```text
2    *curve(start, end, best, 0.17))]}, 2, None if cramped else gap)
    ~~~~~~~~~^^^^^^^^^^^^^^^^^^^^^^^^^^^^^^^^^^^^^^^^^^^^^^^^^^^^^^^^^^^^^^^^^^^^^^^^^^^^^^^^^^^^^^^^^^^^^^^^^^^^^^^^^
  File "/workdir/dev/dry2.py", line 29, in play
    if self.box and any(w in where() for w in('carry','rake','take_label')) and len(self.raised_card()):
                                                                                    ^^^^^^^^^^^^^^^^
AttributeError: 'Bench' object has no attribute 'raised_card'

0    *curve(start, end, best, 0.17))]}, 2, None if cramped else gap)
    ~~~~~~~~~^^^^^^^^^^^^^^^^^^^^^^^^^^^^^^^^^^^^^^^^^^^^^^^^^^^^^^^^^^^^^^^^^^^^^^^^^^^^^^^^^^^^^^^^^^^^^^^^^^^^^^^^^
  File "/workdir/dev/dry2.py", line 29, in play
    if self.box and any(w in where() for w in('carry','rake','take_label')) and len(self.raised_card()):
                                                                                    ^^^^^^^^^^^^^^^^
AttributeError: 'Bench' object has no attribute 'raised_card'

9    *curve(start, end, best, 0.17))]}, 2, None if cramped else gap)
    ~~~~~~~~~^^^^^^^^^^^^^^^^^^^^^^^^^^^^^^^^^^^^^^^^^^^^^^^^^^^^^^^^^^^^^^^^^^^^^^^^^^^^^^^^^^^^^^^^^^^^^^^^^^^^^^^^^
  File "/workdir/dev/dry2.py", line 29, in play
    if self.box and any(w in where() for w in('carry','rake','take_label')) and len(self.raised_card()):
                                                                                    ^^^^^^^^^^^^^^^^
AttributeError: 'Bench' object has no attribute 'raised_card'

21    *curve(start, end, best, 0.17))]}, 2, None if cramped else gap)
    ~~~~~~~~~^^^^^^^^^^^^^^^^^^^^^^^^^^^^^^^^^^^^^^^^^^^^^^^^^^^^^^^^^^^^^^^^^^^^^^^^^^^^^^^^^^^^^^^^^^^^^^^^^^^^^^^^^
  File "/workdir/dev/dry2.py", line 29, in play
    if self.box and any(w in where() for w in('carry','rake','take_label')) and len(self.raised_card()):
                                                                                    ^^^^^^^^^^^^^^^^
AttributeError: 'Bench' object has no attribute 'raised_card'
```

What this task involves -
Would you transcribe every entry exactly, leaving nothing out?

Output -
```text
2    *curve(start, end, best, 0.17))]}, 2, None if cramped else gap)
    ~~~~~~~~~^^^^^^^^^^^^^^^^^^^^^^^^^^^^^^^^^^^^^^^^^^^^^^^^^^^^^^^^^^^^^^^^^^^^^^^^^^^^^^^^^^^^^^^^^^^^^^^^^^^^^^^^^
  File "/workdir/dev/dry2.py", line 29, in play
    if self.box and any(w in where() for w in('carry','rake','take_label')) and len(self.raised_card()):
                                                                                    ^^^^^^^^^^^^^^^^
AttributeError: 'Bench' object has no attribute 'raised_card'

0    *curve(start, end, best, 0.17))]}, 2, None if cramped else gap)
    ~~~~~~~~~^^^^^^^^^^^^^^^^^^^^^^^^^^^^^^^^^^^^^^^^^^^^^^^^^^^^^^^^^^^^^^^^^^^^^^^^^^^^^^^^^^^^^^^^^^^^^^^^^^^^^^^^^
  File "/workdir/dev/dry2.py", line 29, in play
    if self.box and any(w in where() for w in('carry','rake','take_label')) and len(self.raised_card()):
                                                                                    ^^^^^^^^^^^^^^^^
AttributeError: 'Bench' object has no attribute 'raised_card'

9    *curve(start, end, best, 0.17))]}, 2, None if cramped else gap)
    ~~~~~~~~~^^^^^^^^^^^^^^^^^^^^^^^^^^^^^^^^^^^^^^^^^^^^^^^^^^^^^^^^^^^^^^^^^^^^^^^^^^^^^^^^^^^^^^^^^^^^^^^^^^^^^^^^^
  File "/workdir/dev/dry2.py", line 29, in play
    if self.box and any(w in where() for w in('carry','rake','take_label')) and len(self.raised_card()):
                                                                                    ^^^^^^^^^^^^^^^^
AttributeError: 'Bench' object has no attribute 'raised_card'

21    *curve(start, end, best, 0.17))]}, 2, None if cramped else gap)
    ~~~~~~~~~^^^^^^^^^^^^^^^^^^^^^^^^^^^^^^^^^^^^^^^^^^^^^^^^^^^^^^^^^^^^^^^^^^^^^^^^^^^^^^^^^^^^^^^^^^^^^^^^^^^^^^^^^
  File "/workdir/dev/dry2.py", line 29, in play
    if self.box and any(w in where() for w in('carry','rake','take_label')) and len(self.raised_card()):
                                                                                    ^^^^^^^^^^^^^^^^
AttributeError: 'Bench' object has no attribute 'raised_card'
```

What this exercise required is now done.